I Am More Than My Body: Stepping Out of The “Real World” Illusion
Image by Gerd Altmann

Man’s ordinary state of consciousness, his so-called waking state,
is not the highest level of consciousness of which he is capable.
In fact, this state is so far from real awakening that it could
appropriately be called a form of waking sleep.”

                                      ~ Robert De Ropp in The Master Game

Seeing beyond the illusion of what we call the “real” world is not easy. It hasn’t been for more than a hundred years, a century that featured solid scientific research. It takes work and discipline.

Pinch yourself, for instance, and your body seems solid. Your senses insist this is the case. It seems to be an essential, irrevocable truth. But the plain facts of science, regardless of what normally seems so patently obvious, prove that your senses are deceiving you.
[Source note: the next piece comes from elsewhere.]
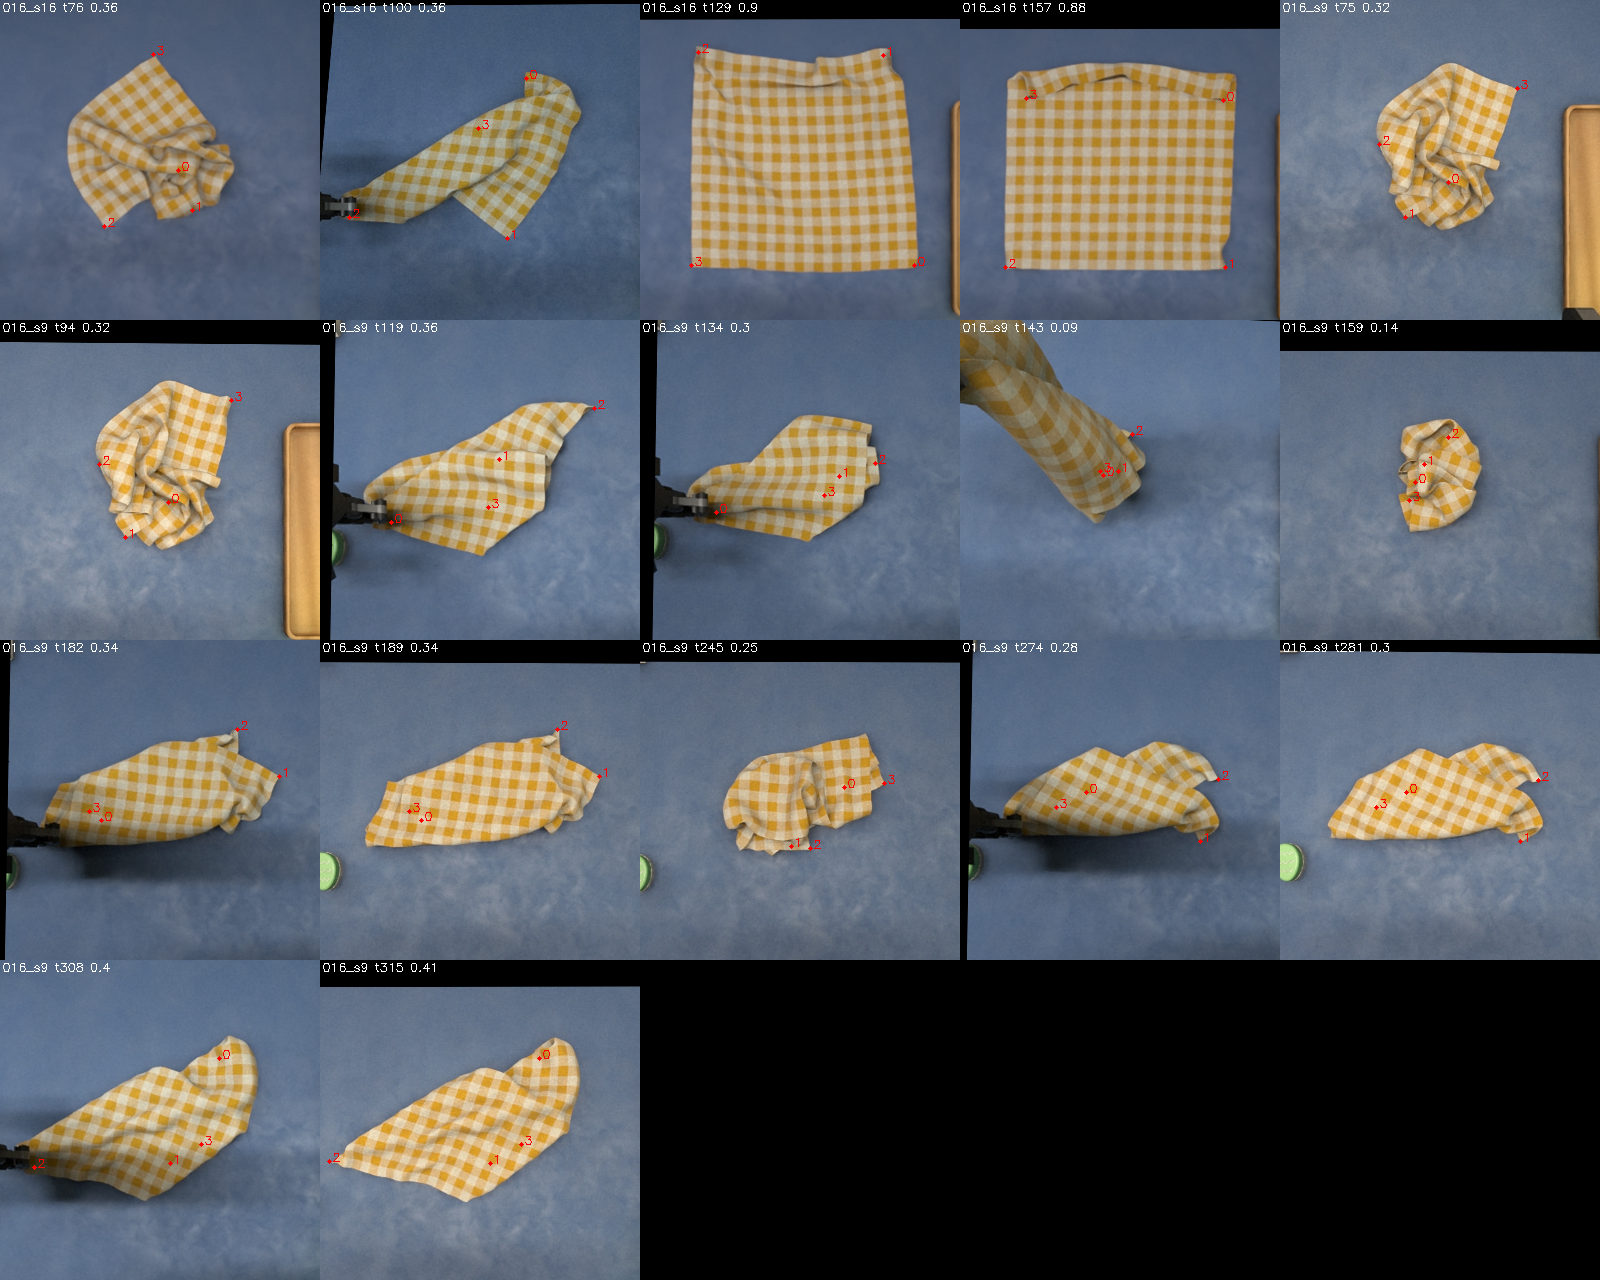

You are not solid. You are a churning, seething, bundle of energy. Subatomic particles within your body and your surroundings are zooming in and out of material existence, some surviving for only a matter of seconds or less before disappearing and being replaced. Cells are forming, reproducing and sloughing off your skin. Internal organs are performing their functions without your knowledge or overt consent.

Despite your feelings of permanence, you are on a journey that eventually leads to old age and death. That’s called life, and there is simply no denying it.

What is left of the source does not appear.